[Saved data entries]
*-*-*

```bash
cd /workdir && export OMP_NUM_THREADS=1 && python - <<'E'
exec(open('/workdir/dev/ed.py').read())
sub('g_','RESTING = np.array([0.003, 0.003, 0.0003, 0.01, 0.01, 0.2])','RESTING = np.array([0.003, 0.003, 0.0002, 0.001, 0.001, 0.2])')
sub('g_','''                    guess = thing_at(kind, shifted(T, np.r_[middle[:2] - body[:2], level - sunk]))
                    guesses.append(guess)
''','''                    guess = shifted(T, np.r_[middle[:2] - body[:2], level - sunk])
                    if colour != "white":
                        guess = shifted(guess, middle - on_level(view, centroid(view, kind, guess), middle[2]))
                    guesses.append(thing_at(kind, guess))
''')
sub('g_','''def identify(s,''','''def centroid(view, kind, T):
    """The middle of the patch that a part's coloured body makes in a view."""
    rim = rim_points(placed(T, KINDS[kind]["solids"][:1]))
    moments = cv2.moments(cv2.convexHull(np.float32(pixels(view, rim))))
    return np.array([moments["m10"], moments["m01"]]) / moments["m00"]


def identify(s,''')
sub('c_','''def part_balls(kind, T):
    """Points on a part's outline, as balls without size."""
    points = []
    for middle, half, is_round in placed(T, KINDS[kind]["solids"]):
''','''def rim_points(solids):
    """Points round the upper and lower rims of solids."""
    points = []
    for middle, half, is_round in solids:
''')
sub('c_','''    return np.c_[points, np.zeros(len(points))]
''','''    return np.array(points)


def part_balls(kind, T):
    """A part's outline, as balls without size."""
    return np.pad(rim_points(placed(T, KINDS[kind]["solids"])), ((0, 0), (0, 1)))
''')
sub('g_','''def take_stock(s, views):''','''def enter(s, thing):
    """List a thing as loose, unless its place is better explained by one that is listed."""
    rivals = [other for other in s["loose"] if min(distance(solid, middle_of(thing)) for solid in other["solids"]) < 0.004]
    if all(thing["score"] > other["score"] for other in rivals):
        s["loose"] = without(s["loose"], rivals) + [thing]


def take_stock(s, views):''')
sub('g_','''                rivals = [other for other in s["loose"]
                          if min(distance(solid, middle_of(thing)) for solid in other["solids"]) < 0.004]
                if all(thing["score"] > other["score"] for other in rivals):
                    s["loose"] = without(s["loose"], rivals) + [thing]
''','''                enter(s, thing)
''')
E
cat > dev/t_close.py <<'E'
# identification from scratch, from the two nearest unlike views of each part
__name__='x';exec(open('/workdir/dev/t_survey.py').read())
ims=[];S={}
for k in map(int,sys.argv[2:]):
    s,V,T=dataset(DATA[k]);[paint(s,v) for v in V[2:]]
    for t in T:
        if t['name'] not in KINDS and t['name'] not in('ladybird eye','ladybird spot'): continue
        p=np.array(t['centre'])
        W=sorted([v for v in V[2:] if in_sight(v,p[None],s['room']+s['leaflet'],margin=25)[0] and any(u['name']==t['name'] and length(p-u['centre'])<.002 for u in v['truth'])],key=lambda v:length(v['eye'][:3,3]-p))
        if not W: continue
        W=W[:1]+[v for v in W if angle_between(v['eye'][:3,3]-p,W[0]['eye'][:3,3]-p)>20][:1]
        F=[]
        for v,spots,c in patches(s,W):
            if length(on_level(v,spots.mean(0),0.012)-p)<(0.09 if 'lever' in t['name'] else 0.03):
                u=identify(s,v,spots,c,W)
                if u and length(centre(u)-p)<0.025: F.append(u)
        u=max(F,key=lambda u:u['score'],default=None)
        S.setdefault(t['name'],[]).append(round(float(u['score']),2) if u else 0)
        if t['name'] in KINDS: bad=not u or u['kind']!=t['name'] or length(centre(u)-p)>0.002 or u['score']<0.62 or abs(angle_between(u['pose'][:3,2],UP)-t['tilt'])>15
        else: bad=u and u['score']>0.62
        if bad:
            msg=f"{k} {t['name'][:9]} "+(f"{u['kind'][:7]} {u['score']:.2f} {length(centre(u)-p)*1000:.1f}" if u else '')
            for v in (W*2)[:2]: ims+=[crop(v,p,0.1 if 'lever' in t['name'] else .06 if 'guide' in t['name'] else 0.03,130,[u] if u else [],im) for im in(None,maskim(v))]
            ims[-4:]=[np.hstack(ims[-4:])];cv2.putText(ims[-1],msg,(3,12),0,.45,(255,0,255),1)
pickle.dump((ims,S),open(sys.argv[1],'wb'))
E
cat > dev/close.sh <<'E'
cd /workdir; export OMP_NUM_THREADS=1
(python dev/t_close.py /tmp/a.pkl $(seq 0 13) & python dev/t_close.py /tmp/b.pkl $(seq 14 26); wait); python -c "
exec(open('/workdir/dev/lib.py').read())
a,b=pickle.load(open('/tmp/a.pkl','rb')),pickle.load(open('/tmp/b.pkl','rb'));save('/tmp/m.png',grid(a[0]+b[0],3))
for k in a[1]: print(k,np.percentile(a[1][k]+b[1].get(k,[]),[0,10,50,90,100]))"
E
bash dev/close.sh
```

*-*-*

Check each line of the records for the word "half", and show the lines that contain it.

    for middle, half, is_round in placed(T, KINDS[kind]["solids"]):
    for middle, half, is_round in solids:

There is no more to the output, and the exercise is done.